出雲国風土記・現代語訳:神門郡

現代語訳

神門水海(かんどみずうみ)。:神西湖に一部を残す古代に存在した巨大な湖

郡家の正西四里五十歩の所にある。周りは三十五里七十四歩ある。中には鯔魚(なよし)・鎮仁(ちに)・須受枳(すずき)・鮒(ふな)・玄蠣(かき)がある。

水海と大海の間に山がある。長さは二十二里二百三十四歩、広さは三里ある。これは意美豆努命(おみずぬ)※1が国引きをなさったときの綱である。今土地の人は名付けて薗松山(そのまつやま)という。地形は土でも石でもない、白砂だけが積もっている。そこには松林が生い茂っている。

四方から風が吹くときは、砂は飛び流れて、松林を覆い埋めてしまう。今、毎年毎年埋まって、半分だけ残っている。いずれは埋もれ果ててしまうだろう。

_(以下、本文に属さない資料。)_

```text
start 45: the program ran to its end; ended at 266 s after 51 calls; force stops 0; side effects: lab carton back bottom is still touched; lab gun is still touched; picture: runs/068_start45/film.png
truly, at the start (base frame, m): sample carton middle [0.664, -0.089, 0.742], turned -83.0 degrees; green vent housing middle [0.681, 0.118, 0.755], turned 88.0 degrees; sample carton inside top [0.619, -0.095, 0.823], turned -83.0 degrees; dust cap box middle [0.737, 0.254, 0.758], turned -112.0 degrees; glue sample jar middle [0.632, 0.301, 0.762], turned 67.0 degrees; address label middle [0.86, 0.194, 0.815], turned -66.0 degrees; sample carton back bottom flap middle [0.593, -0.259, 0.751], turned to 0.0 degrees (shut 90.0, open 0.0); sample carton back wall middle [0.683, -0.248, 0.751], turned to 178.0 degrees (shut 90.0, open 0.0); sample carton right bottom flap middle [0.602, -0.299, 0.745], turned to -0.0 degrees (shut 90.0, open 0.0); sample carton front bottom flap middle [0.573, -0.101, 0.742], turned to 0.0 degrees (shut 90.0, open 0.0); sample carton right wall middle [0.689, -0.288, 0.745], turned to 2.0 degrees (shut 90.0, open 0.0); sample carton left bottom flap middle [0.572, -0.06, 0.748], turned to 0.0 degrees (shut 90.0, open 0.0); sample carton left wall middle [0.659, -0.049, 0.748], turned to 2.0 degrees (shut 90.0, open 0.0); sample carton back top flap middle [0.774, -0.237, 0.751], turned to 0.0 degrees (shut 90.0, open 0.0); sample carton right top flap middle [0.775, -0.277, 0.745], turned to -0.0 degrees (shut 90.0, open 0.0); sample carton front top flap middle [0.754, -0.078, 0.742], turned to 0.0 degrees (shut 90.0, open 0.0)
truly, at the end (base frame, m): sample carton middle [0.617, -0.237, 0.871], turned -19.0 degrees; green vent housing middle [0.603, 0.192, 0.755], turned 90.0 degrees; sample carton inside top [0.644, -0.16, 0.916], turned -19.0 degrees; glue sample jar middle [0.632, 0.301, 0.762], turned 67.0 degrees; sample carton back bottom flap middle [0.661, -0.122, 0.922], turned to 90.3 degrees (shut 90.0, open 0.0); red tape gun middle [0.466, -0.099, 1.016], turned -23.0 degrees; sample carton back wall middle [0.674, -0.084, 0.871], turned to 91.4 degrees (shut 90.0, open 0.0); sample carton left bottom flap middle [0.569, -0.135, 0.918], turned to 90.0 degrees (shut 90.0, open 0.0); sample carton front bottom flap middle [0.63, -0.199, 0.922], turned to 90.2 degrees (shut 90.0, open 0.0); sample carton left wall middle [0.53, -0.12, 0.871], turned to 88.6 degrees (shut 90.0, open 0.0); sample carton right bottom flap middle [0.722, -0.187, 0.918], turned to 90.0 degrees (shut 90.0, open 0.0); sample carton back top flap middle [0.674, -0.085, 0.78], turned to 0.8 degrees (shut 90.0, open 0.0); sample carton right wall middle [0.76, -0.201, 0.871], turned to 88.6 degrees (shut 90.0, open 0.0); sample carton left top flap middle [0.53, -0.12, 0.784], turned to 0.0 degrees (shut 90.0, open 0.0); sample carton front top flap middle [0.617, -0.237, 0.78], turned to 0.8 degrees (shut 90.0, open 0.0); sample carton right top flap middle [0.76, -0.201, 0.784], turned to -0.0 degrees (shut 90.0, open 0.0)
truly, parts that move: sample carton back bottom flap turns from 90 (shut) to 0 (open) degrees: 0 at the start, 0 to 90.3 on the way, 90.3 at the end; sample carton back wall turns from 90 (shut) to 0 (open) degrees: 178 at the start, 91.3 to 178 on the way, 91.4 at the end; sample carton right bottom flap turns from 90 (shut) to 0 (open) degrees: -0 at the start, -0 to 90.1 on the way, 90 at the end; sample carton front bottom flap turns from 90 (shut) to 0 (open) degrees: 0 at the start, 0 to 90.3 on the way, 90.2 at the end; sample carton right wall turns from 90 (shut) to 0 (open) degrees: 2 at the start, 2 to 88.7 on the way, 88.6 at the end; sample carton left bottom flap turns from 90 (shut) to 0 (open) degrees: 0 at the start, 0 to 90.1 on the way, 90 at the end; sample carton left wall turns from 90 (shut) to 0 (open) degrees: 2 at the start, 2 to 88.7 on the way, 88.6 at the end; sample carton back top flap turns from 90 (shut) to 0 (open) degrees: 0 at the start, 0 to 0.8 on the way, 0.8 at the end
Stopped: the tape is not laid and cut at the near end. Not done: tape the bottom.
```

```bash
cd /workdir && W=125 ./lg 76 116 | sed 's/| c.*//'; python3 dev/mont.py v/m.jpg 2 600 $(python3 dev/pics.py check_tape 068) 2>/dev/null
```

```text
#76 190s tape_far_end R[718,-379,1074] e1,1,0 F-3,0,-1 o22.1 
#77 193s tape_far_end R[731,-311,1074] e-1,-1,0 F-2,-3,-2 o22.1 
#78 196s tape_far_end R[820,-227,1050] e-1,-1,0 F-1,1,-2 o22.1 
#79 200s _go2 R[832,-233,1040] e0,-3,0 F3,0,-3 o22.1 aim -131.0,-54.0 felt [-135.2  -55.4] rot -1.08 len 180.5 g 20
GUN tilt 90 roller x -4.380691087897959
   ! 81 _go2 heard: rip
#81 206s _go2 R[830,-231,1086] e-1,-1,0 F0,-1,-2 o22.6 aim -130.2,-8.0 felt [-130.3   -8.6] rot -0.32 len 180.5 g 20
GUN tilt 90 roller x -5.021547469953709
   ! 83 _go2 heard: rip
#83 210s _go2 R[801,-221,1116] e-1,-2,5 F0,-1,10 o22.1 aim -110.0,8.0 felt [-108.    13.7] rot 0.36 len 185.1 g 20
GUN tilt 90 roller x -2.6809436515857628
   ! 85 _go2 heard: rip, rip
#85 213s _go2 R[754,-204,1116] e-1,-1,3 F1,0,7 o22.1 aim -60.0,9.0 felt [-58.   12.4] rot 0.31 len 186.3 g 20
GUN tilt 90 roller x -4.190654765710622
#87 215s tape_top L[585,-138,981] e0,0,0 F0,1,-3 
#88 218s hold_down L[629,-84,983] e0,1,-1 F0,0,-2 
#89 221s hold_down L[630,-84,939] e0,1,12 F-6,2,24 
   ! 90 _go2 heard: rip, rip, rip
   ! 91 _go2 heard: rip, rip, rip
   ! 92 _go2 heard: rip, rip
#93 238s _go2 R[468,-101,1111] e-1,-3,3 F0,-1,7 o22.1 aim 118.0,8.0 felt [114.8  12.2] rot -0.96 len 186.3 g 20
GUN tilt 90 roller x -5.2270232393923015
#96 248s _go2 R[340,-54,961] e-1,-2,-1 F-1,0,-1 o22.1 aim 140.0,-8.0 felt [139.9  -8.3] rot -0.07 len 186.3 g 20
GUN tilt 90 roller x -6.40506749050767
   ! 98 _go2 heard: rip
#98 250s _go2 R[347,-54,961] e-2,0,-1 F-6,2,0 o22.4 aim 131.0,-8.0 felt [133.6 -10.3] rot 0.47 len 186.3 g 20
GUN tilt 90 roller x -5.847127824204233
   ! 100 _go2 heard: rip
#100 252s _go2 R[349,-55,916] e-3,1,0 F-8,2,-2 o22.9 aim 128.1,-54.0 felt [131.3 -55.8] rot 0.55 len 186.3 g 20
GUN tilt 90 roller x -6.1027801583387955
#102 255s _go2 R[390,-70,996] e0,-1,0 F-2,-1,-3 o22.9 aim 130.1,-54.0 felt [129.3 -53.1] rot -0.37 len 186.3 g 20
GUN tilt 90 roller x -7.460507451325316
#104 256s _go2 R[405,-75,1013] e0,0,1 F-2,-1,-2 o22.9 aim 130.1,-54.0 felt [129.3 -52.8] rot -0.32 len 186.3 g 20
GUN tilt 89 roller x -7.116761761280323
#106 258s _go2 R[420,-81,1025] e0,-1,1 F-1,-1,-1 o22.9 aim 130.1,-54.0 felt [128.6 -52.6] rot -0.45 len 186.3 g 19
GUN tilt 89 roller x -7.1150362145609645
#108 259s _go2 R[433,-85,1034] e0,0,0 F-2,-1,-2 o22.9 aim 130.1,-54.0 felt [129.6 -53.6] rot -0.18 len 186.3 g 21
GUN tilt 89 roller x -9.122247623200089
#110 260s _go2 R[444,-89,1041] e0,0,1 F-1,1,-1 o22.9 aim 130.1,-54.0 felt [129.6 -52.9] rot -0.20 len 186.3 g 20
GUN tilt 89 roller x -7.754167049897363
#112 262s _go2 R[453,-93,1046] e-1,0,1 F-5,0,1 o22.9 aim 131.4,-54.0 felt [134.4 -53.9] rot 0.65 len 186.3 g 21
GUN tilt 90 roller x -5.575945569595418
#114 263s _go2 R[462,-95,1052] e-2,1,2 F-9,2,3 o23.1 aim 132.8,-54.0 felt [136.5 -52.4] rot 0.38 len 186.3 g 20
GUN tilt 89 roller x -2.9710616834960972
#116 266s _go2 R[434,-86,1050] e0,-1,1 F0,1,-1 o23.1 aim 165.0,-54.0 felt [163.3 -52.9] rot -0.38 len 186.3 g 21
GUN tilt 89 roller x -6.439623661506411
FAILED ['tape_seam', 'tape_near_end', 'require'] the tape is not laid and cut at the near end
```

松山の南端の美久我林(みくがのはやし)※2から、石見(いわみ)と出雲の二国の堺の中島埼(なかしまのさき)までに至る間はある所は平らな浜で、ある所は険しい磯である。

およそ北の海で捕れる様々な産物は、楯縫郡(たてぬいぐん)で説明したのに同じである。ただし、紫菜(のり)はない。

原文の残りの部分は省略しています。